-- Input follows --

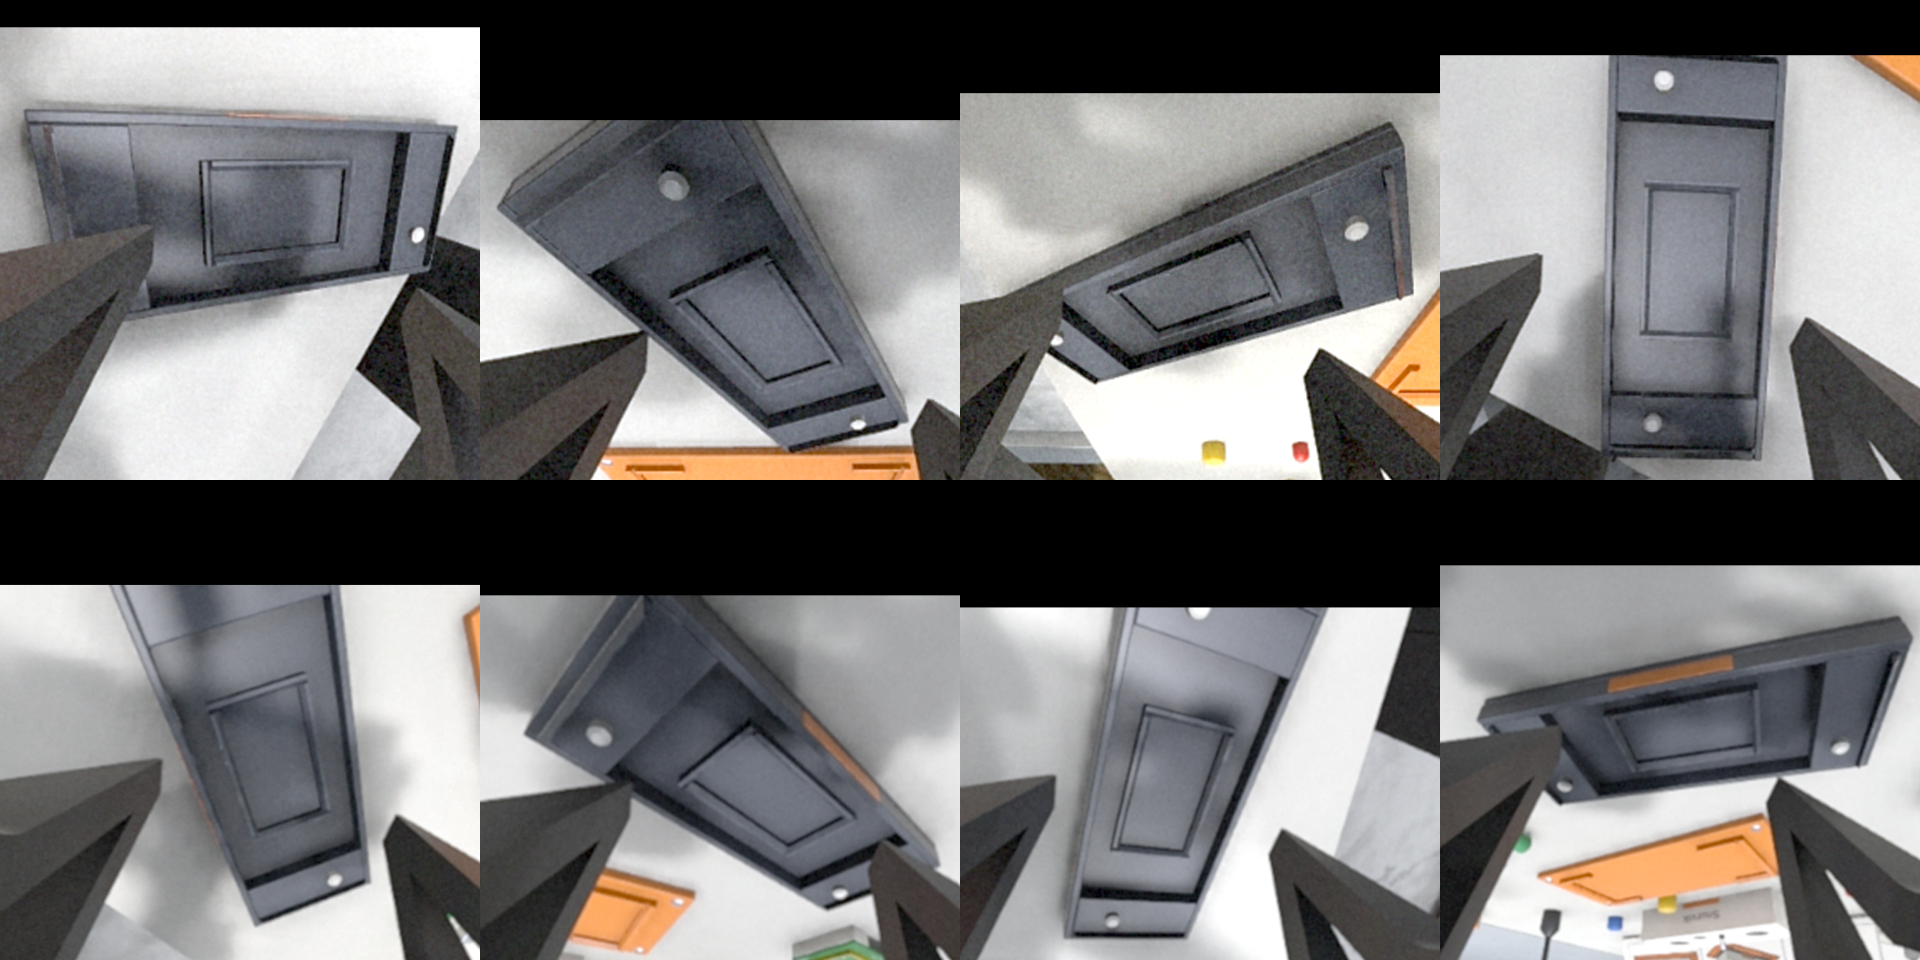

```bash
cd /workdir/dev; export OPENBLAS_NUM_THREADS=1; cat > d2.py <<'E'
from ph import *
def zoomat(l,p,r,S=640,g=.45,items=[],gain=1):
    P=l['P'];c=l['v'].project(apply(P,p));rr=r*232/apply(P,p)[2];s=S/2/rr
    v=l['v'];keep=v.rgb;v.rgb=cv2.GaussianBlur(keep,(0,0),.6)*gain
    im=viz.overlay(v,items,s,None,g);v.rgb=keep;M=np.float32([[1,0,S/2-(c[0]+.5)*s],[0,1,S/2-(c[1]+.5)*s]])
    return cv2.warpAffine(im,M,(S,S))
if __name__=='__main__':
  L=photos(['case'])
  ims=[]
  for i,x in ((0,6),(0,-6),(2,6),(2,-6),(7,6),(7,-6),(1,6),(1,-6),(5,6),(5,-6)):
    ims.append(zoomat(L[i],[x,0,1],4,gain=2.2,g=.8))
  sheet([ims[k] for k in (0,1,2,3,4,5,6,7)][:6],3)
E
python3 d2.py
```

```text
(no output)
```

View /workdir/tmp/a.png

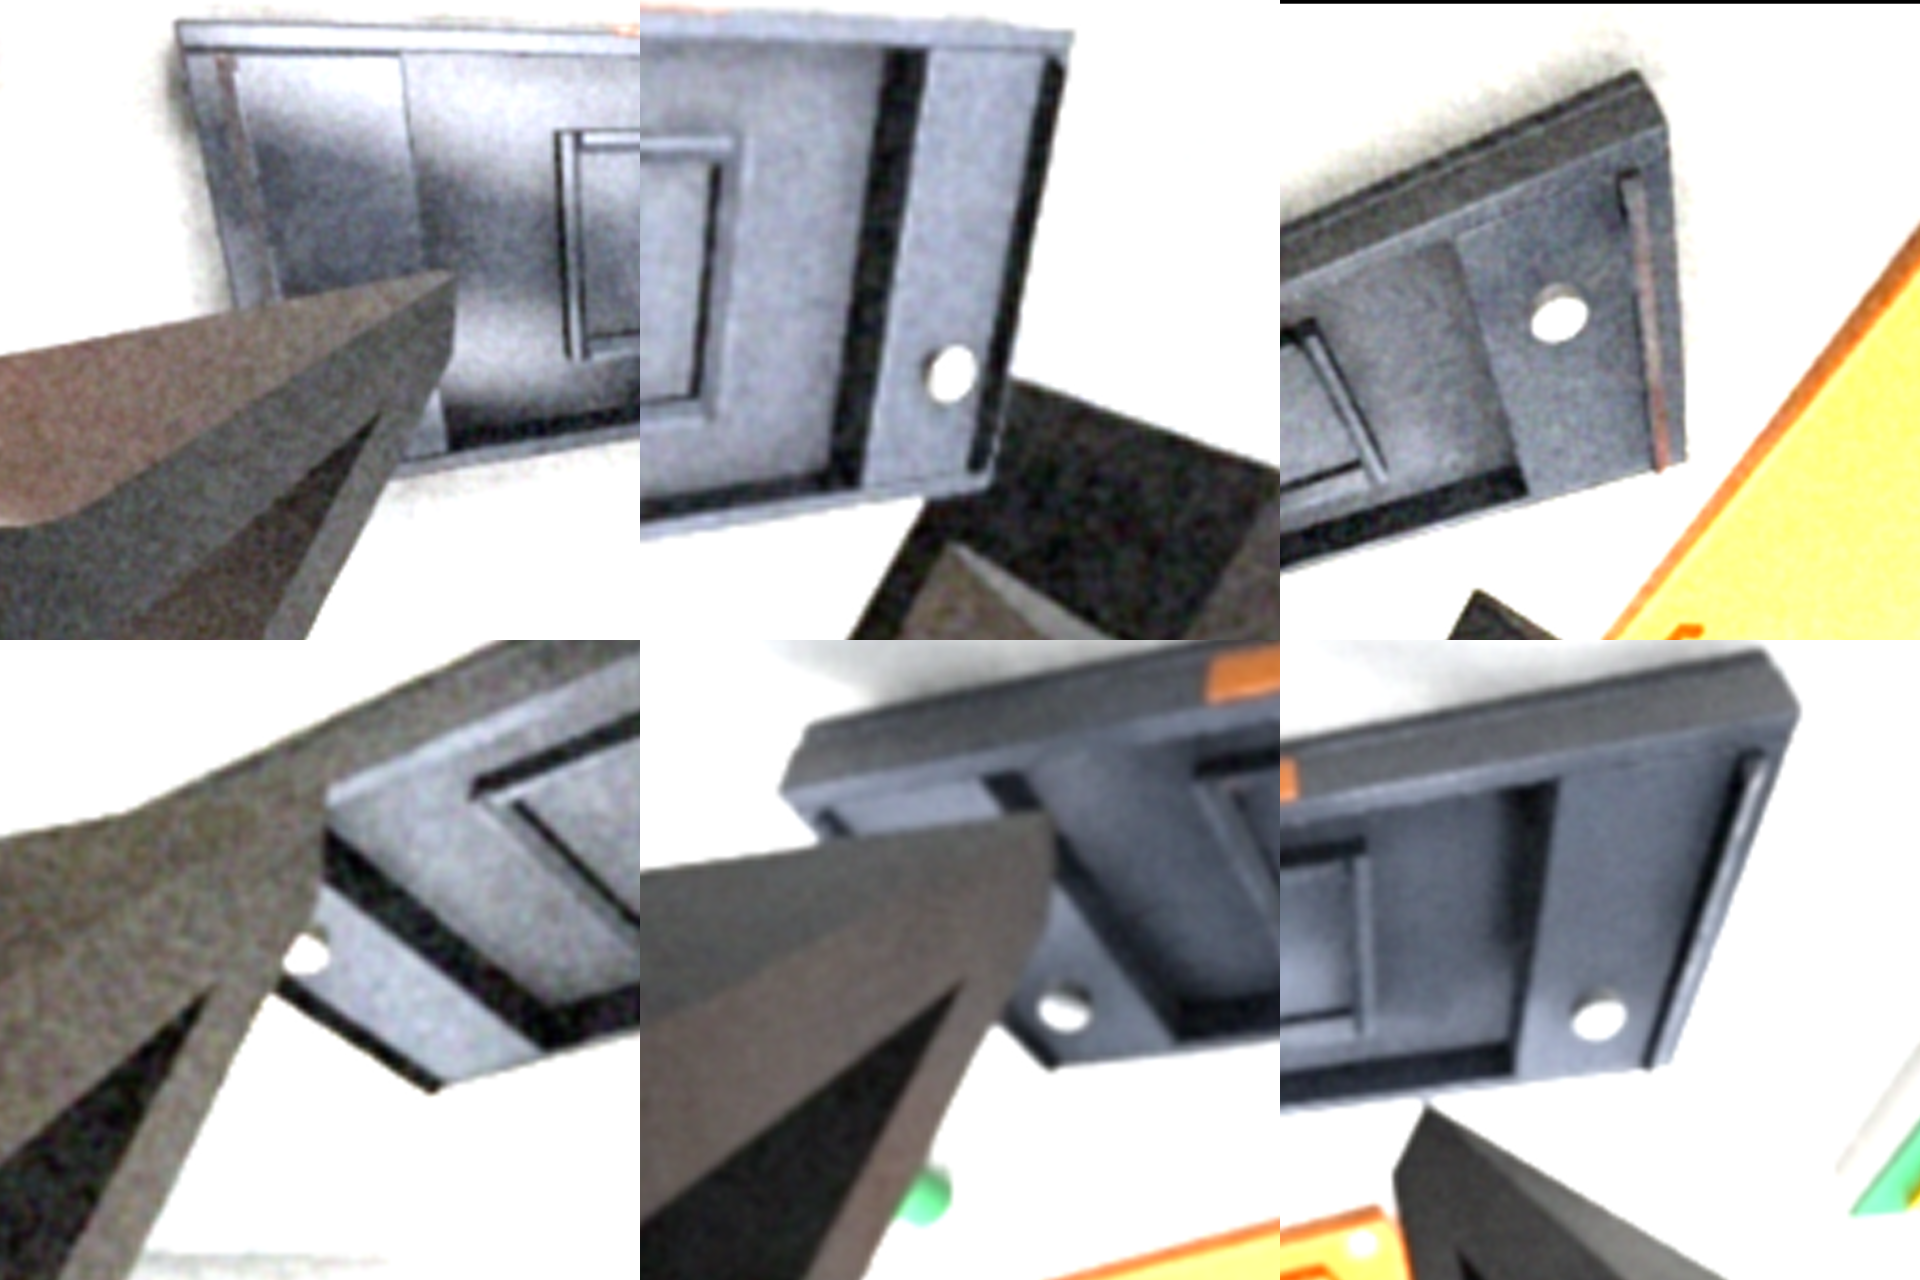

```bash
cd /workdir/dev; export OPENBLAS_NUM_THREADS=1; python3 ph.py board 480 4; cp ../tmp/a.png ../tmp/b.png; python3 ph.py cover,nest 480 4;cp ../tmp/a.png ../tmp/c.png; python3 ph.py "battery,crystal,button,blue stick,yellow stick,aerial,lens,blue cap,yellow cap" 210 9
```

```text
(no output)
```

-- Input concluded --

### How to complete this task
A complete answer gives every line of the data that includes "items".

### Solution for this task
def zoomat(l,p,r,S=640,g=.45,items=[],gain=1):
    im=viz.overlay(v,items,s,None,g);v.rgb=keep;M=np.float32([[1,0,S/2-(c[0]+.5)*s],[0,1,S/2-(c[1]+.5)*s]])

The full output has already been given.